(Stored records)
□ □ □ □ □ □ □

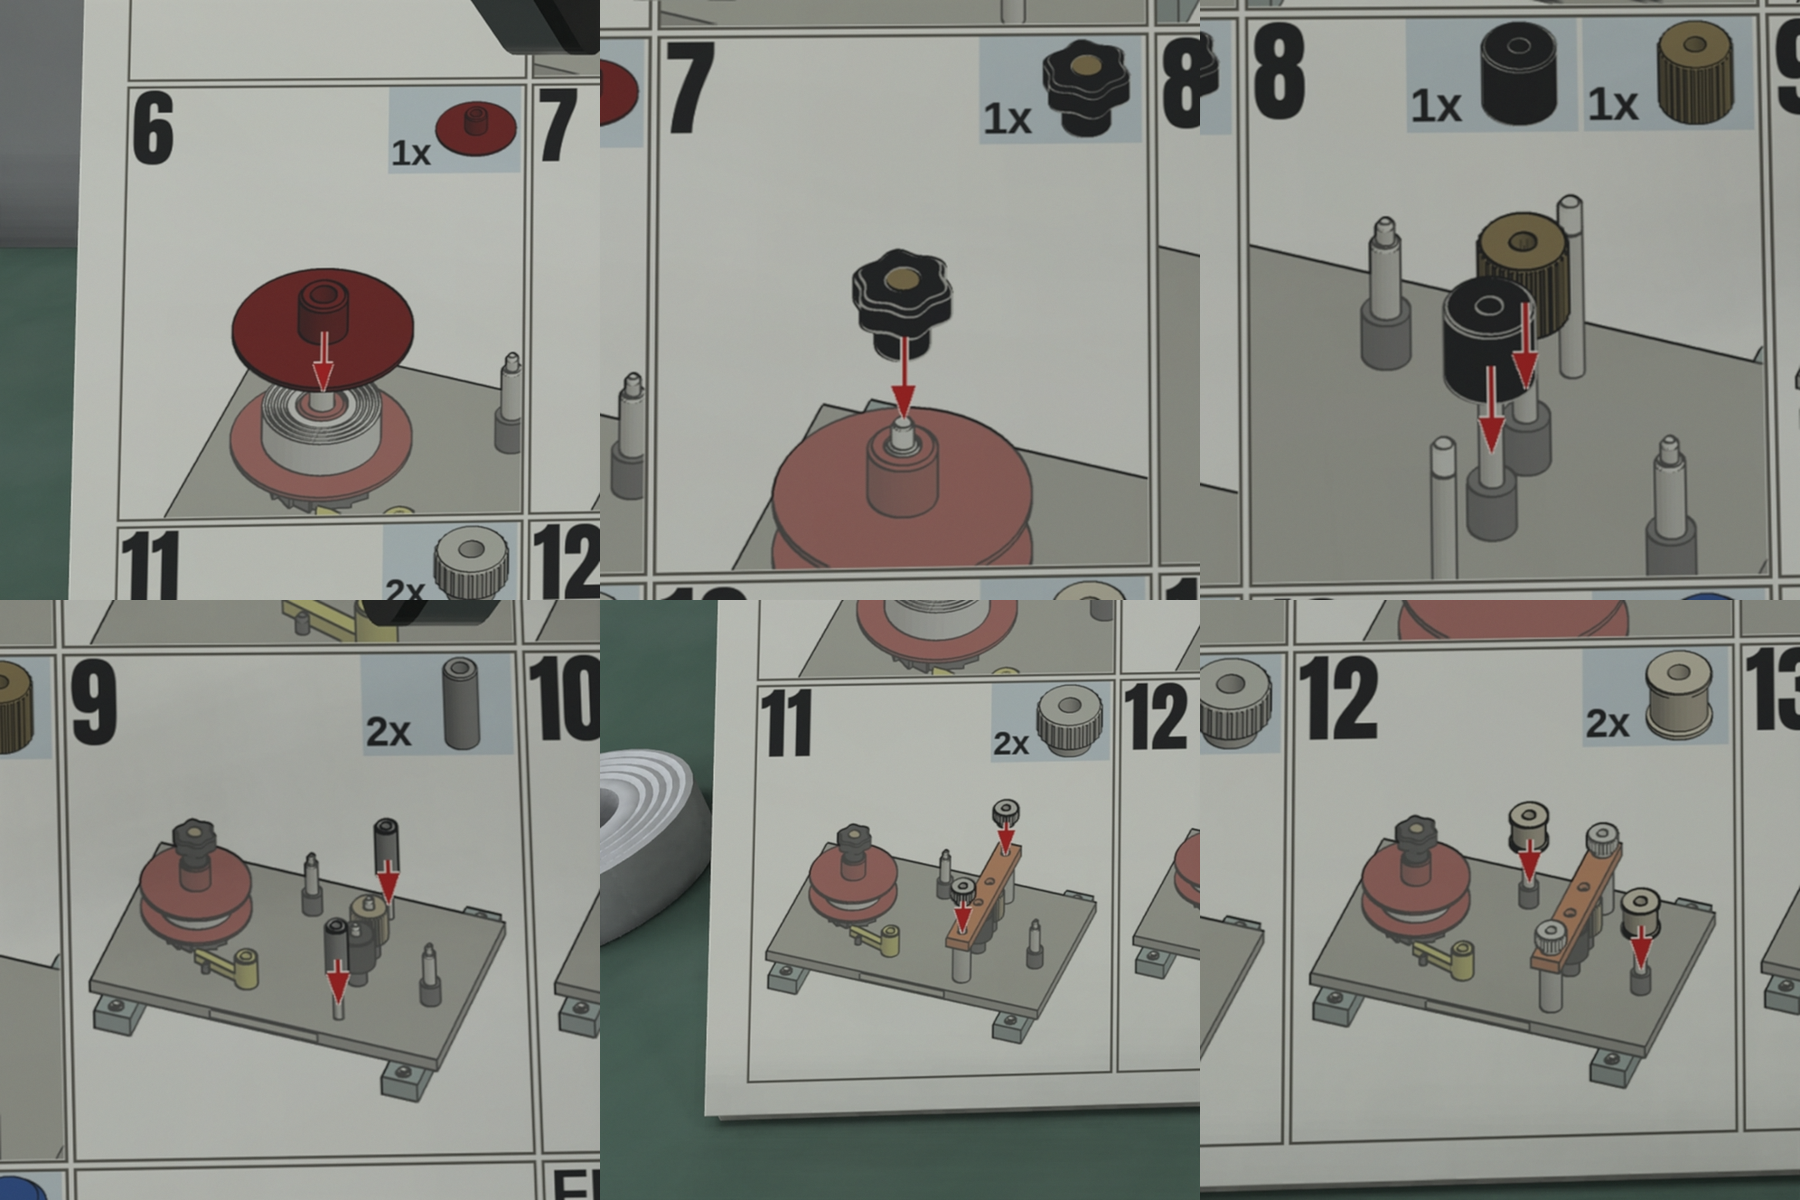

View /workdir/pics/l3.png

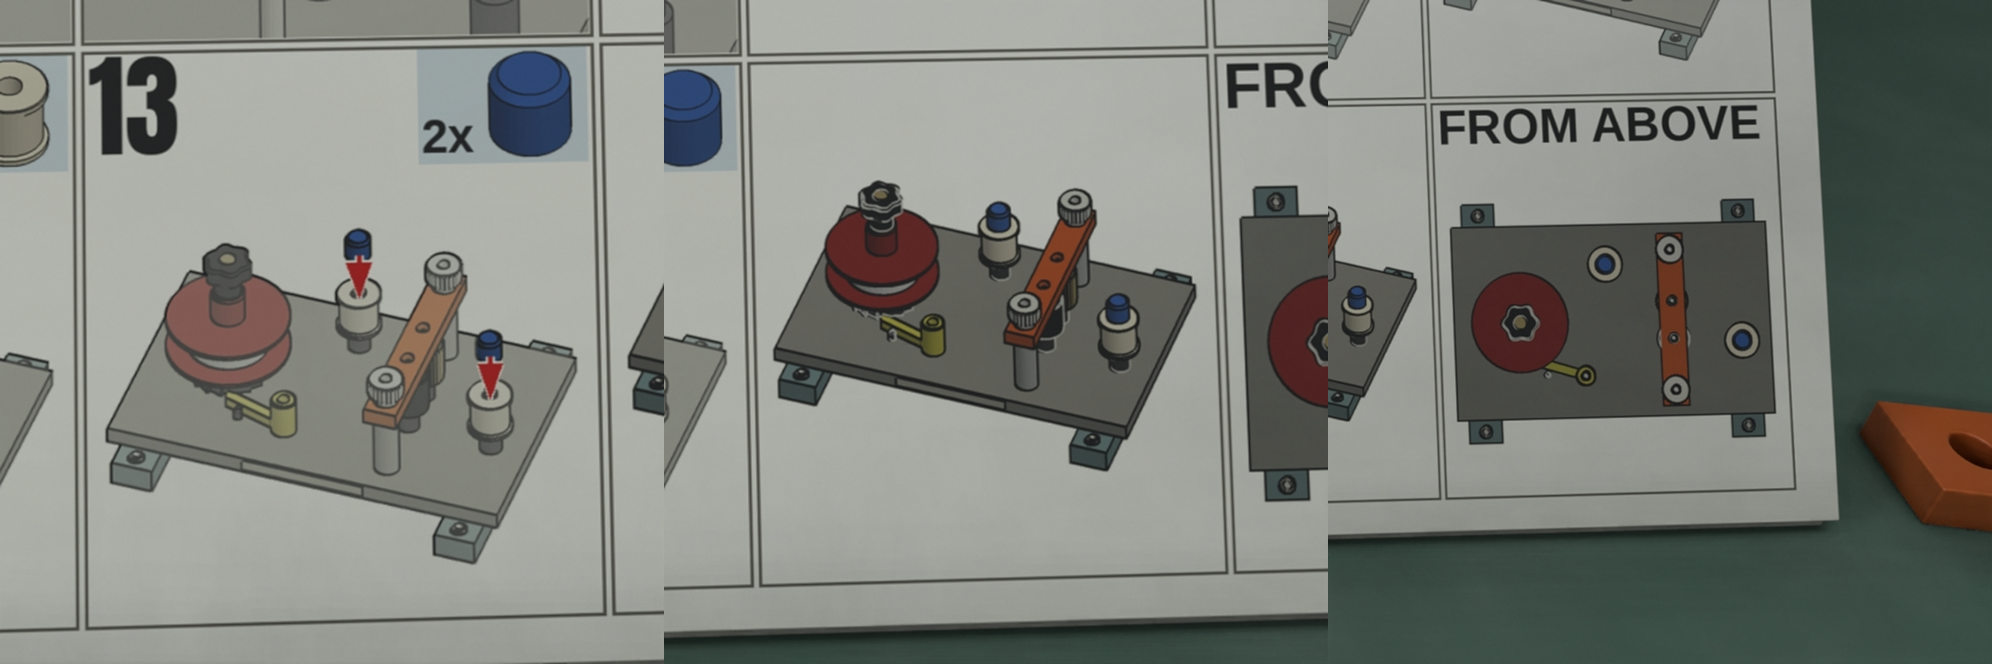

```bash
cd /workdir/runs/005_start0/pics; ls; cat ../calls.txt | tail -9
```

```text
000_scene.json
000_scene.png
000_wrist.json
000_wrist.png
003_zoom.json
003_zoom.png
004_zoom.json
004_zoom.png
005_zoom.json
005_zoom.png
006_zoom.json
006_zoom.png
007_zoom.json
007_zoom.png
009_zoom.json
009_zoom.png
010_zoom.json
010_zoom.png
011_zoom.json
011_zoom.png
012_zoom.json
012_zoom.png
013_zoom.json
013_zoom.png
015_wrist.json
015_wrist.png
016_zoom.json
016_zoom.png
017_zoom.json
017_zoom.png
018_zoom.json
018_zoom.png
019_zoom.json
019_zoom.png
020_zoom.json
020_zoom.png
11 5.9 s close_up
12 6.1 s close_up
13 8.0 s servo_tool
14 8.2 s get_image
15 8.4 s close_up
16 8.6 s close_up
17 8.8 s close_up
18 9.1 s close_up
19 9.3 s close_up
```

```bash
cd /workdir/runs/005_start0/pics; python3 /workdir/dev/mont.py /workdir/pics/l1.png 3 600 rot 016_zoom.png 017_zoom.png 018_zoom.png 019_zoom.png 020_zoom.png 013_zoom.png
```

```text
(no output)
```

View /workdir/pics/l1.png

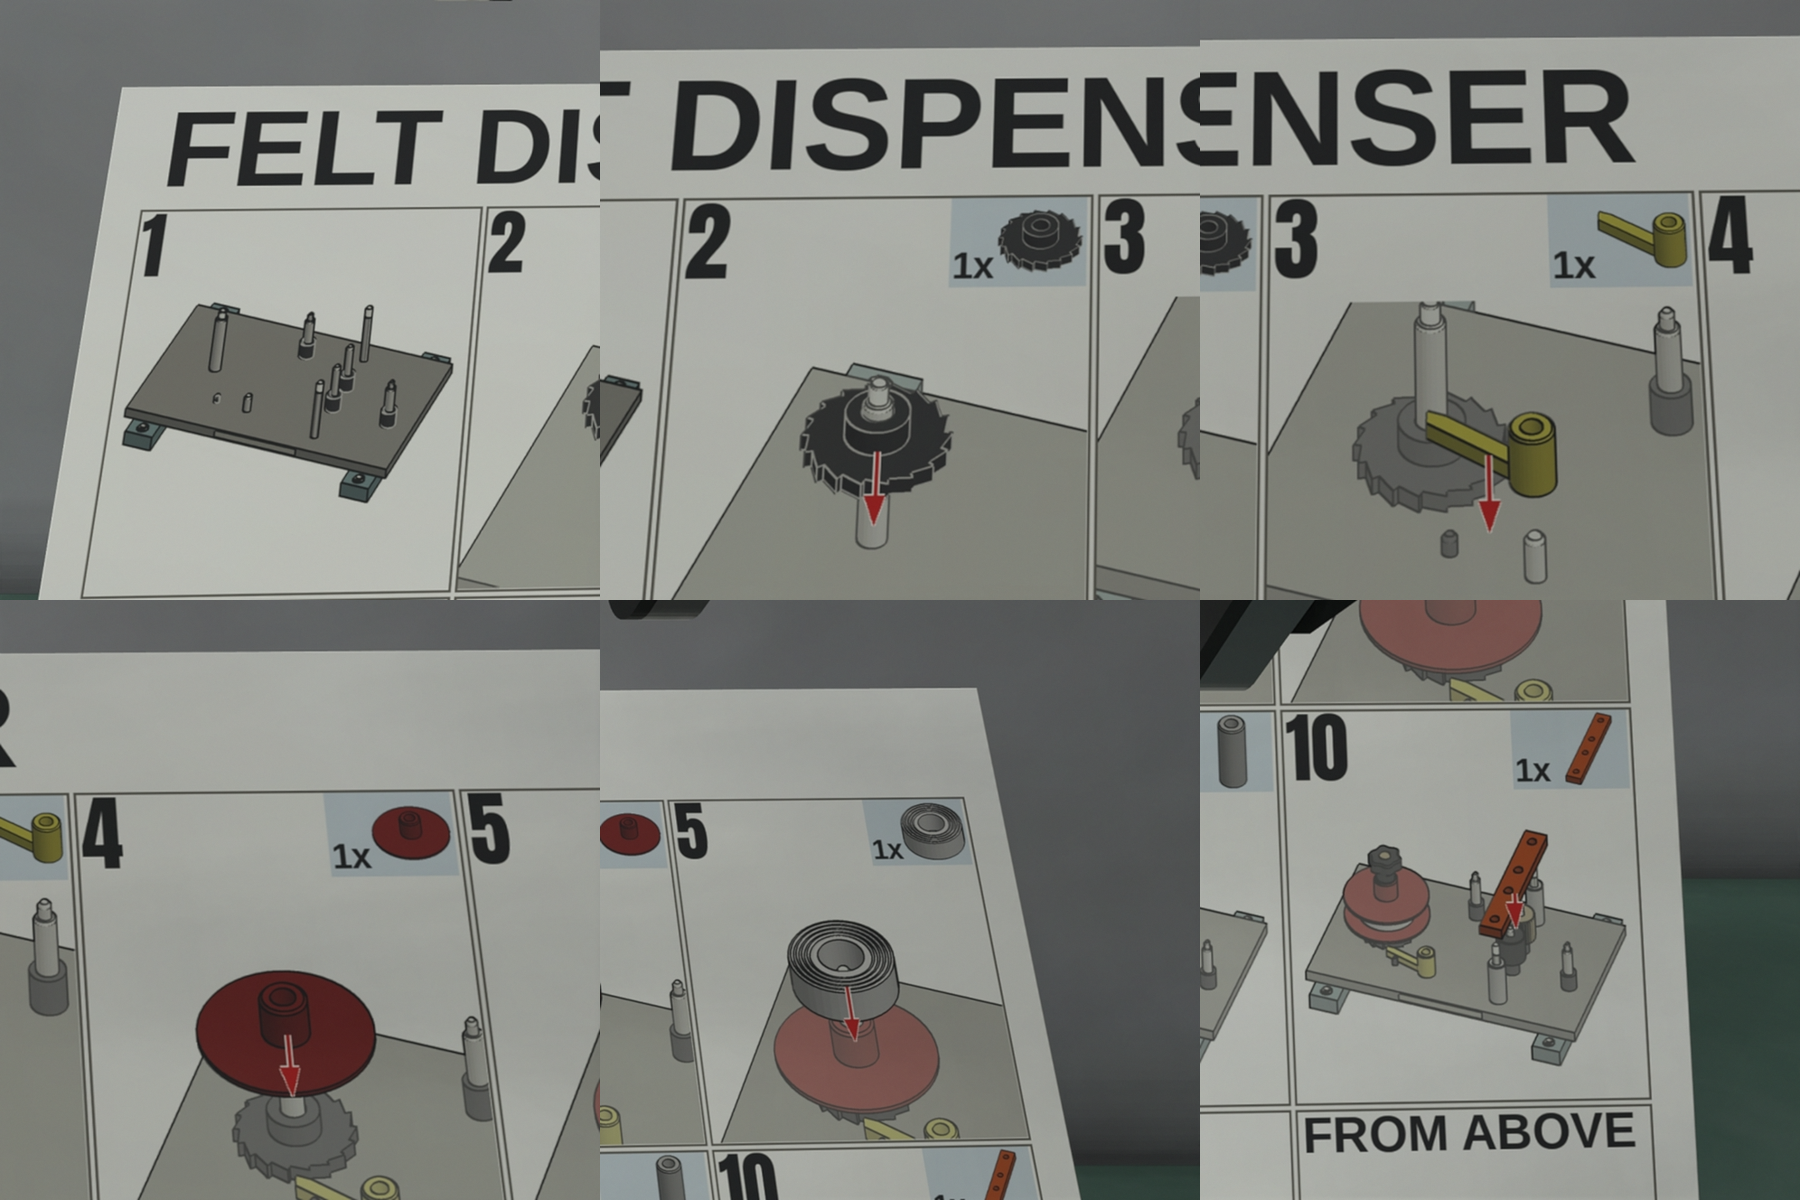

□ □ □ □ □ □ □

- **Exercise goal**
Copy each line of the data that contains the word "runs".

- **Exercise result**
cd /workdir/runs/005_start0/pics; ls; cat ../calls.txt | tail -9
cd /workdir/runs/005_start0/pics; python3 /workdir/dev/mont.py /workdir/pics/l1.png 3 600 rot 016_zoom.png 017_zoom.png 018_zoom.png 019_zoom.png 020_zoom.png 013_zoom.png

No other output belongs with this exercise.